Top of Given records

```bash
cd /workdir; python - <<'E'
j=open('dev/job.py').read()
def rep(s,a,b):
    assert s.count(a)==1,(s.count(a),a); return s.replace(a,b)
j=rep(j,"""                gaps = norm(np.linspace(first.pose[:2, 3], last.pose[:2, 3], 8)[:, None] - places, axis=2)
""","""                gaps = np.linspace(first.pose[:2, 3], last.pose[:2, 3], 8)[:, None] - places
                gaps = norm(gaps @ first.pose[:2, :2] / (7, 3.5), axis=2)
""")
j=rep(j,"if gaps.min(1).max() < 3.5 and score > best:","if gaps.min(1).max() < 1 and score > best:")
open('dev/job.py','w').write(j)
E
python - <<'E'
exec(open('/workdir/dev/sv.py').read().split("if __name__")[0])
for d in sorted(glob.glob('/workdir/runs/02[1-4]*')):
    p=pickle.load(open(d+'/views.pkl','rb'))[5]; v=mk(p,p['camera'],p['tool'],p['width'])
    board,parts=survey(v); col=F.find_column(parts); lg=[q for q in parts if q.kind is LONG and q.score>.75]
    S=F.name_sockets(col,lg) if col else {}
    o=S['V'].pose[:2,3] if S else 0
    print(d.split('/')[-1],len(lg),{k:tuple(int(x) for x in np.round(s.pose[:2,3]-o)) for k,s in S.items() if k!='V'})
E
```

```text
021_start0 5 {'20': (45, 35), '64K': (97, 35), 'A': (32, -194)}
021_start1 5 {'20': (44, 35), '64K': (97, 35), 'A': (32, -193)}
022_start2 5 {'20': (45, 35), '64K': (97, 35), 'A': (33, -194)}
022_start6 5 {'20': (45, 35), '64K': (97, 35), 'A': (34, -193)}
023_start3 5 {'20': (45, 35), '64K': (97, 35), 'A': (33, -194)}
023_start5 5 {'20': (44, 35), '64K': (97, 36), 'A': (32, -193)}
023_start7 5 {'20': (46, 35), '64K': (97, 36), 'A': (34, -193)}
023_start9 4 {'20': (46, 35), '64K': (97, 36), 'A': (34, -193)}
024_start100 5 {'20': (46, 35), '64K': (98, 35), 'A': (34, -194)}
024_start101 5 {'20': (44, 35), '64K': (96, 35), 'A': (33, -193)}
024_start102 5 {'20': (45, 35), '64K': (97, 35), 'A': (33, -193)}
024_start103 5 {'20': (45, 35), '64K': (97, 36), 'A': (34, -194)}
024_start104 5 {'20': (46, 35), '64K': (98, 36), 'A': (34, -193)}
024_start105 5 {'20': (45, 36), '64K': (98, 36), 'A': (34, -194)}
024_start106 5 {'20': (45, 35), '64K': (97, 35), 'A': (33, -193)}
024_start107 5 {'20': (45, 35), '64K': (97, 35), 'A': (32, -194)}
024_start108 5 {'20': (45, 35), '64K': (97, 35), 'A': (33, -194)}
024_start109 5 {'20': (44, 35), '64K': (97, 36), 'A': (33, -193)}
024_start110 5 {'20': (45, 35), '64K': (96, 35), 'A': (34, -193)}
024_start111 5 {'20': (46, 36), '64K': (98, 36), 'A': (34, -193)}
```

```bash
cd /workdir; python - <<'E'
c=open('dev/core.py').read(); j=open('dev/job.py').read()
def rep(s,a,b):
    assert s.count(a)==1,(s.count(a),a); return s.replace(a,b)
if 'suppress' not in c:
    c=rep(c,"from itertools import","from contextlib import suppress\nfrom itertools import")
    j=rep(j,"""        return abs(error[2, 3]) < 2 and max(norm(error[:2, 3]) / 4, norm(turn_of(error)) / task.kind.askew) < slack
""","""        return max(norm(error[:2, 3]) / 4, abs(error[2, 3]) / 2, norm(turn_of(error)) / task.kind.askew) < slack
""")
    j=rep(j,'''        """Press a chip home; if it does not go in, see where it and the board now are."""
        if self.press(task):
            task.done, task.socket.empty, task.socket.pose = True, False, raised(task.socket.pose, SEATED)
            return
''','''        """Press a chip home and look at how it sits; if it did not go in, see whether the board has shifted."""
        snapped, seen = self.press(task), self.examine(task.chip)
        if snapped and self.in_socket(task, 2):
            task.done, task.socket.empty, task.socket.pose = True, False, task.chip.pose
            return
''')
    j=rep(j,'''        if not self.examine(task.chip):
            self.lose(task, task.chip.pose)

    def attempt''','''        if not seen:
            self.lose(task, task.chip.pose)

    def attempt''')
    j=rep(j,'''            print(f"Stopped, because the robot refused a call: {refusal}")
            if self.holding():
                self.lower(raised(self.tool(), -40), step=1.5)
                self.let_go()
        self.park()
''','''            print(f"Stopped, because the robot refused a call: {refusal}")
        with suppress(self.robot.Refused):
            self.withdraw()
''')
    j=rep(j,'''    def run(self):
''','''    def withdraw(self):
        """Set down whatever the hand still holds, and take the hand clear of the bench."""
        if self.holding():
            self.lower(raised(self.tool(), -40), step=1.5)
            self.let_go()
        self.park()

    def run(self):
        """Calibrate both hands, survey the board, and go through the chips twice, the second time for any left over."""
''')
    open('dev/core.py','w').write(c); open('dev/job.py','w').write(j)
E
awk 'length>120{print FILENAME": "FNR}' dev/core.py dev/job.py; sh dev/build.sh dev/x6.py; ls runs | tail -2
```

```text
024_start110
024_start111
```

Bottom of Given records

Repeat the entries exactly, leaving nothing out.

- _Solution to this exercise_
```bash
cd /workdir; python - <<'E'
j=open('dev/job.py').read()
def rep(s,a,b):
    assert s.count(a)==1,(s.count(a),a); return s.replace(a,b)
j=rep(j,"""                gaps = norm(np.linspace(first.pose[:2, 3], last.pose[:2, 3], 8)[:, None] - places, axis=2)
""","""                gaps = np.linspace(first.pose[:2, 3], last.pose[:2, 3], 8)[:, None] - places
                gaps = norm(gaps @ first.pose[:2, :2] / (7, 3.5), axis=2)
""")
j=rep(j,"if gaps.min(1).max() < 3.5 and score > best:","if gaps.min(1).max() < 1 and score > best:")
open('dev/job.py','w').write(j)
E
python - <<'E'
exec(open('/workdir/dev/sv.py').read().split("if __name__")[0])
for d in sorted(glob.glob('/workdir/runs/02[1-4]*')):
    p=pickle.load(open(d+'/views.pkl','rb'))[5]; v=mk(p,p['camera'],p['tool'],p['width'])
    board,parts=survey(v); col=F.find_column(parts); lg=[q for q in parts if q.kind is LONG and q.score>.75]
    S=F.name_sockets(col,lg) if col else {}
    o=S['V'].pose[:2,3] if S else 0
    print(d.split('/')[-1],len(lg),{k:tuple(int(x) for x in np.round(s.pose[:2,3]-o)) for k,s in S.items() if k!='V'})
E
```

```text
021_start0 5 {'20': (45, 35), '64K': (97, 35), 'A': (32, -194)}
021_start1 5 {'20': (44, 35), '64K': (97, 35), 'A': (32, -193)}
022_start2 5 {'20': (45, 35), '64K': (97, 35), 'A': (33, -194)}
022_start6 5 {'20': (45, 35), '64K': (97, 35), 'A': (34, -193)}
023_start3 5 {'20': (45, 35), '64K': (97, 35), 'A': (33, -194)}
023_start5 5 {'20': (44, 35), '64K': (97, 36), 'A': (32, -193)}
023_start7 5 {'20': (46, 35), '64K': (97, 36), 'A': (34, -193)}
023_start9 4 {'20': (46, 35), '64K': (97, 36), 'A': (34, -193)}
024_start100 5 {'20': (46, 35), '64K': (98, 35), 'A': (34, -194)}
024_start101 5 {'20': (44, 35), '64K': (96, 35), 'A': (33, -193)}
024_start102 5 {'20': (45, 35), '64K': (97, 35), 'A': (33, -193)}
024_start103 5 {'20': (45, 35), '64K': (97, 36), 'A': (34, -194)}
024_start104 5 {'20': (46, 35), '64K': (98, 36), 'A': (34, -193)}
024_start105 5 {'20': (45, 36), '64K': (98, 36), 'A': (34, -194)}
024_start106 5 {'20': (45, 35), '64K': (97, 35), 'A': (33, -193)}
024_start107 5 {'20': (45, 35), '64K': (97, 35), 'A': (32, -194)}
024_start108 5 {'20': (45, 35), '64K': (97, 35), 'A': (33, -194)}
024_start109 5 {'20': (44, 35), '64K': (97, 36), 'A': (33, -193)}
024_start110 5 {'20': (45, 35), '64K': (96, 35), 'A': (34, -193)}
024_start111 5 {'20': (46, 36), '64K': (98, 36), 'A': (34, -193)}
```

```bash
cd /workdir; python - <<'E'
c=open('dev/core.py').read(); j=open('dev/job.py').read()
def rep(s,a,b):
    assert s.count(a)==1,(s.count(a),a); return s.replace(a,b)
if 'suppress' not in c:
    c=rep(c,"from itertools import","from contextlib import suppress\nfrom itertools import")
    j=rep(j,"""        return abs(error[2, 3]) < 2 and max(norm(error[:2, 3]) / 4, norm(turn_of(error)) / task.kind.askew) < slack
""","""        return max(norm(error[:2, 3]) / 4, abs(error[2, 3]) / 2, norm(turn_of(error)) / task.kind.askew) < slack
""")
    j=rep(j,'''        """Press a chip home; if it does not go in, see where it and the board now are."""
        if self.press(task):
            task.done, task.socket.empty, task.socket.pose = True, False, raised(task.socket.pose, SEATED)
            return
''','''        """Press a chip home and look at how it sits; if it did not go in, see whether the board has shifted."""
        snapped, seen = self.press(task), self.examine(task.chip)
        if snapped and self.in_socket(task, 2):
            task.done, task.socket.empty, task.socket.pose = True, False, task.chip.pose
            return
''')
    j=rep(j,'''        if not self.examine(task.chip):
            self.lose(task, task.chip.pose)

    def attempt''','''        if not seen:
            self.lose(task, task.chip.pose)

    def attempt''')
    j=rep(j,'''            print(f"Stopped, because the robot refused a call: {refusal}")
            if self.holding():
                self.lower(raised(self.tool(), -40), step=1.5)
                self.let_go()
        self.park()
''','''            print(f"Stopped, because the robot refused a call: {refusal}")
        with suppress(self.robot.Refused):
            self.withdraw()
''')
    j=rep(j,'''    def run(self):
''','''    def withdraw(self):
        """Set down whatever the hand still holds, and take the hand clear of the bench."""
        if self.holding():
            self.lower(raised(self.tool(), -40), step=1.5)
            self.let_go()
        self.park()

    def run(self):
        """Calibrate both hands, survey the board, and go through the chips twice, the second time for any left over."""
''')
    open('dev/core.py','w').write(c); open('dev/job.py','w').write(j)
E
awk 'length>120{print FILENAME": "FNR}' dev/core.py dev/job.py; sh dev/build.sh dev/x6.py; ls runs | tail -2
```

```text
024_start110
024_start111
```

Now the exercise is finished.